東亜学園vs都立足立西
新エース田原3安打完封で、東亜学園3回戦へ
都立足立西・秦山
2日前に延長14回タイブレークに及ぶ大熱戦を勝ち抜いたばかりの都立足立西と、秋季都大会ベスト8で、2回戦から登場する東亜学園の対決。
都立足立西は2日前に延長14回を投げ抜いたばかりの秦山 優唯斗が先発。「一昨日240球を投げたばかりで、ちょっと厳しい」と都立足立西の齋藤 司監督が言うように、秦山にとっては、試練のマウンドであったが、登録部員14人の都立足立西としては、交代要員はいなかった。
1回表の東亜学園の攻撃こそ三者凡退で抑えたものの、2回表は4番の強打者・鈴木 翼を四球で歩かせ、7番・佐藤 文哉の右中間を破る三塁打で、東亜学園が1点を入れる。さらに続く二階堂 奨斗のレフト線への安打でさらに1点を追加した。
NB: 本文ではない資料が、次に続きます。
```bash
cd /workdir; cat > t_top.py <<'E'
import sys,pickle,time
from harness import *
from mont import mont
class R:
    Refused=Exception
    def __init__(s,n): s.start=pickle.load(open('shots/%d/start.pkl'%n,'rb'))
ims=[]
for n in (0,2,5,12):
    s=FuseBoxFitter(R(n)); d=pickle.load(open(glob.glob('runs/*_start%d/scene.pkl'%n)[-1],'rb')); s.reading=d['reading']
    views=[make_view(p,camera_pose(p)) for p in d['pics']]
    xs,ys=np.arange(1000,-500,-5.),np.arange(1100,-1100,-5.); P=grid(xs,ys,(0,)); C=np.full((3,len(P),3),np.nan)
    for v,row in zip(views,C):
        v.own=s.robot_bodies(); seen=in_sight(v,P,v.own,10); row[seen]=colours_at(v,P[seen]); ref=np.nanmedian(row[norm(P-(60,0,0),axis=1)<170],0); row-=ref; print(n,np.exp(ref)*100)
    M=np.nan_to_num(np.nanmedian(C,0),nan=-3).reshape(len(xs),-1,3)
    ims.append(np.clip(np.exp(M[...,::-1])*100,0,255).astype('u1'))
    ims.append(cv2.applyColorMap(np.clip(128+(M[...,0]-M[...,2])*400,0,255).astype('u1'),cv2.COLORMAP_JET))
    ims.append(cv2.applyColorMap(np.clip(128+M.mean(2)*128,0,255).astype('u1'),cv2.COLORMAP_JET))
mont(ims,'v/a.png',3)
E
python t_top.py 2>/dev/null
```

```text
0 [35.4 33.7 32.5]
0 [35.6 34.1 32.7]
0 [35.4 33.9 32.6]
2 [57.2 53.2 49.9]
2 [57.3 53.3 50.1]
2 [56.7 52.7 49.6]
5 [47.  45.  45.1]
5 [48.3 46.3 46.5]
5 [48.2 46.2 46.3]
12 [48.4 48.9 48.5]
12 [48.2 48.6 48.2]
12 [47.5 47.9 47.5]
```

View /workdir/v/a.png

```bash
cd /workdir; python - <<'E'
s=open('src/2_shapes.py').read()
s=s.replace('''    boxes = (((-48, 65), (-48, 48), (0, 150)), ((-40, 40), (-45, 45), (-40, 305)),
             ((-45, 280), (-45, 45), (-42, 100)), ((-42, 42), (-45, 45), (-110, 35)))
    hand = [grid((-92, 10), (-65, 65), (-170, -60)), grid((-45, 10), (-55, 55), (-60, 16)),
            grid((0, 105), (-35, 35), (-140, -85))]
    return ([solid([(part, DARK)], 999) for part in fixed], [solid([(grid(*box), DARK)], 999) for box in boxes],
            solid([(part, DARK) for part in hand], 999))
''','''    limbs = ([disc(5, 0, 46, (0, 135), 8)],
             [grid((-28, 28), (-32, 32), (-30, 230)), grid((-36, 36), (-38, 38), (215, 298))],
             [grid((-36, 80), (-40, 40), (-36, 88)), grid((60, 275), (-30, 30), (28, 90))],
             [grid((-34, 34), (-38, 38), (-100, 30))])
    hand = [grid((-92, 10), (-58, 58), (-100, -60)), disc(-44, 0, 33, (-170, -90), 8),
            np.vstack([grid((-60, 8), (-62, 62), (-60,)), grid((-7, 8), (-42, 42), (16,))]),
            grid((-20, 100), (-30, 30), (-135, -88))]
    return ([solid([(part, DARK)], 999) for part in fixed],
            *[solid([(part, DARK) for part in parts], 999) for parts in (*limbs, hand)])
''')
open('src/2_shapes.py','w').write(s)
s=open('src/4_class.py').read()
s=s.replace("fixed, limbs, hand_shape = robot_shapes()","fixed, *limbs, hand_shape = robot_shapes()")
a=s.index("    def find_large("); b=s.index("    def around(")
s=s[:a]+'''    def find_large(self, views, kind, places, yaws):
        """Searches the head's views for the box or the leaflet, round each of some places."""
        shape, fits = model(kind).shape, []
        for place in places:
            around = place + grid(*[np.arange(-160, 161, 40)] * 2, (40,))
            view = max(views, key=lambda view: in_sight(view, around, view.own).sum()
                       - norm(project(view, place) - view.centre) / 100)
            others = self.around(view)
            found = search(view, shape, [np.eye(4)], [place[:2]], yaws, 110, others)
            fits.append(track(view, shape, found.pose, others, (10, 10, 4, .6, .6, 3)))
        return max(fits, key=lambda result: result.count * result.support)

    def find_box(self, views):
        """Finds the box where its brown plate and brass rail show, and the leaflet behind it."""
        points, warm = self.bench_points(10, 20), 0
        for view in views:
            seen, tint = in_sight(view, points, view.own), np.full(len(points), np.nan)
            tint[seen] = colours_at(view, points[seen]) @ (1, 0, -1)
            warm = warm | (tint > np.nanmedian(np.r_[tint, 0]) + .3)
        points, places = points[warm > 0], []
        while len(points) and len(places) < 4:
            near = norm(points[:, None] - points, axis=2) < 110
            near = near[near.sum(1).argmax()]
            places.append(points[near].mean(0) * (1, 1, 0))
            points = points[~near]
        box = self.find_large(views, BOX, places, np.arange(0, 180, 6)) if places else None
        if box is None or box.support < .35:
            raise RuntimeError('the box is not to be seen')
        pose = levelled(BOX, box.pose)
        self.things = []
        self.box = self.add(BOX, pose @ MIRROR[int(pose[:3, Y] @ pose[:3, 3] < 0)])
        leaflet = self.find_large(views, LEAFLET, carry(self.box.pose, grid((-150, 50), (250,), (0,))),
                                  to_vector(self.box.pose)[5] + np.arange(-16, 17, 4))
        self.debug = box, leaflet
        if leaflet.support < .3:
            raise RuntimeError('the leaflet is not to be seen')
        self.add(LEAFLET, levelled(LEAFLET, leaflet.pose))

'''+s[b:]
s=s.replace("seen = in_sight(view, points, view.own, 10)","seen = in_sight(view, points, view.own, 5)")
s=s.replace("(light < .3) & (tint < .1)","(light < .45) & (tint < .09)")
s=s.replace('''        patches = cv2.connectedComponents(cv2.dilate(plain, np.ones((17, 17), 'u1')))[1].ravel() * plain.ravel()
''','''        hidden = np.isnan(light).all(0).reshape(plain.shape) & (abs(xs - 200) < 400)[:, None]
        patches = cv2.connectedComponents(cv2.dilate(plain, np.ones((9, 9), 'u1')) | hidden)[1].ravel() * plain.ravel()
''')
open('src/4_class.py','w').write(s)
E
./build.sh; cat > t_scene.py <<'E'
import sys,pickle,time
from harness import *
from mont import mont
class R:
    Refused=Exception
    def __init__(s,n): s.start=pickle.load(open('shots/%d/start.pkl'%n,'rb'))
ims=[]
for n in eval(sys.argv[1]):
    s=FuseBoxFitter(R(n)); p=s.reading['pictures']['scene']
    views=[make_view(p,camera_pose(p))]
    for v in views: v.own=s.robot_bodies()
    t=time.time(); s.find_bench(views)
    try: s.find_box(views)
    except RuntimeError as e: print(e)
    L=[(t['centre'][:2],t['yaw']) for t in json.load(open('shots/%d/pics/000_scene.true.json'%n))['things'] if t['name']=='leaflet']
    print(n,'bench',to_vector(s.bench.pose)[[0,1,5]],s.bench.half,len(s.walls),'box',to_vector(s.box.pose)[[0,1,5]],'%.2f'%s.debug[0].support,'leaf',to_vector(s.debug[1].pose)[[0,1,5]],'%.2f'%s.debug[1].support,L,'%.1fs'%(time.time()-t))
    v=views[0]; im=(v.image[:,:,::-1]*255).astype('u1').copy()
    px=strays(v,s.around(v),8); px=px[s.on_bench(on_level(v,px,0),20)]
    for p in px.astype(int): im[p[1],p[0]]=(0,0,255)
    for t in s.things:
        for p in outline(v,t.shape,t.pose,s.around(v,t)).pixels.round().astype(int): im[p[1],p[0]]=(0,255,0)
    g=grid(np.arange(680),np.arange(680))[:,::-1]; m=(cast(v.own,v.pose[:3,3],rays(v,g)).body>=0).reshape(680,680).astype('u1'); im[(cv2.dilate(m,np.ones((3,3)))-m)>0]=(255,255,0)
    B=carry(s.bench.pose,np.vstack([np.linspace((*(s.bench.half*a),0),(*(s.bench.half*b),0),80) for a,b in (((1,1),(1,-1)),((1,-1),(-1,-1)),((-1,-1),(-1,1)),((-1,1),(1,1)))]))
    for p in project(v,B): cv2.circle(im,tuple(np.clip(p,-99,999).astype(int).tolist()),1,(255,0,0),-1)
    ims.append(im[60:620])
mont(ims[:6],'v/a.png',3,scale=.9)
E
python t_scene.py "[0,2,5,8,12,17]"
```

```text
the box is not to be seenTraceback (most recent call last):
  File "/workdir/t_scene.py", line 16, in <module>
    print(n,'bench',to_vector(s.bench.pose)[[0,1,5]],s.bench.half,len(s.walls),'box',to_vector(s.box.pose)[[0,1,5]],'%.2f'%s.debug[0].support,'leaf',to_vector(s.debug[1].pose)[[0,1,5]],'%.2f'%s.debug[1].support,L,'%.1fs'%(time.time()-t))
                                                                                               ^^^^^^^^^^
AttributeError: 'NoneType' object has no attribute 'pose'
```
しかしその後は変化球主体の投球が、低めにコントロールされるようになり、走者を出しながらも、追加点を許さない。それでも都立足立西の齋藤監督は、「(1次予選の)桐朋や専大付の時は、いい投球をしましたが、その時には及びません」と語る。
一方東亜学園の先発は背番号1の田原 芳紀。「秋は本大会からベンチに入りましたが、4番手か5番手の投手でした。ここのところ、調子が良くなってきました」と、東亜学園の上田 滋監督は語る。背番号1の決め手は、「ストライクが入ることです」と言う。冗談のようにも聞こえるが、このところ、制球難で自滅することが多かっただけに、重要な問題でもある。
3安打完封の田原投手(東亜学園)
「練習をやっても痩せないんですよ」と上田監督が言う田原は、身長176センチで体重85キロと、かなりボリュームのある体。その分球も重そうで、手元で思った以上に伸びるという。
1回裏こそ、初の公式戦のマウンドの緊張からか、四球を2個出したものの、相手の走塁ミスもあり、得点を許さない。2回裏も一死後6番・中山 陽登に二塁打を打たれたものの、後続を断つと、3~6回はテンポのいい投球で三者凡退に切って取る。
6回表には東亜学園の4番・鈴木がレフトフェンスを越える本塁打で1点を追加。8回になると、健闘していた都立足立西の秦山も、肘を気にするようになりだし、球威も落ちる。するとこの回先頭の1番・池添 輝信がライト線への二塁打で出塁すると、2番・小野 公平の犠打は三塁手の失策を誘い、池添が生還。さらに5番土岐大聖の四球などで二死二、三塁として、6番・平野 智也の左前安打で2点を取り、勝負を決めた。
田原は7回と9回に1安打ずつ許したものの、終わってみれば9回を106球で、被安打3、四死球2の完封。奪三振はわずか2個であったものの、東亜学園に新エースが登場したことを告げる1勝になった。
一方都立足立西は1回戦で本塁打、三塁打を打ちまくった4番・岩見雄大が、3打数無安打1四球に抑えられただけでなく、3番の秦山も3打数無安打犠打1に終わった。「3、4番が打たないと点が取れません」と都立足立西の齋藤監督は言う。それでも、疲労のある中での秦山投手の踏ん張りは印象に残った。あとは部員数を増やすことと、下位打線の強化だろう。
一方東亜学園の上田監督は、「とにかくシード校を取らないと」と、夏のシード校がかかった、3回戦の戦いに、強い決意を語った。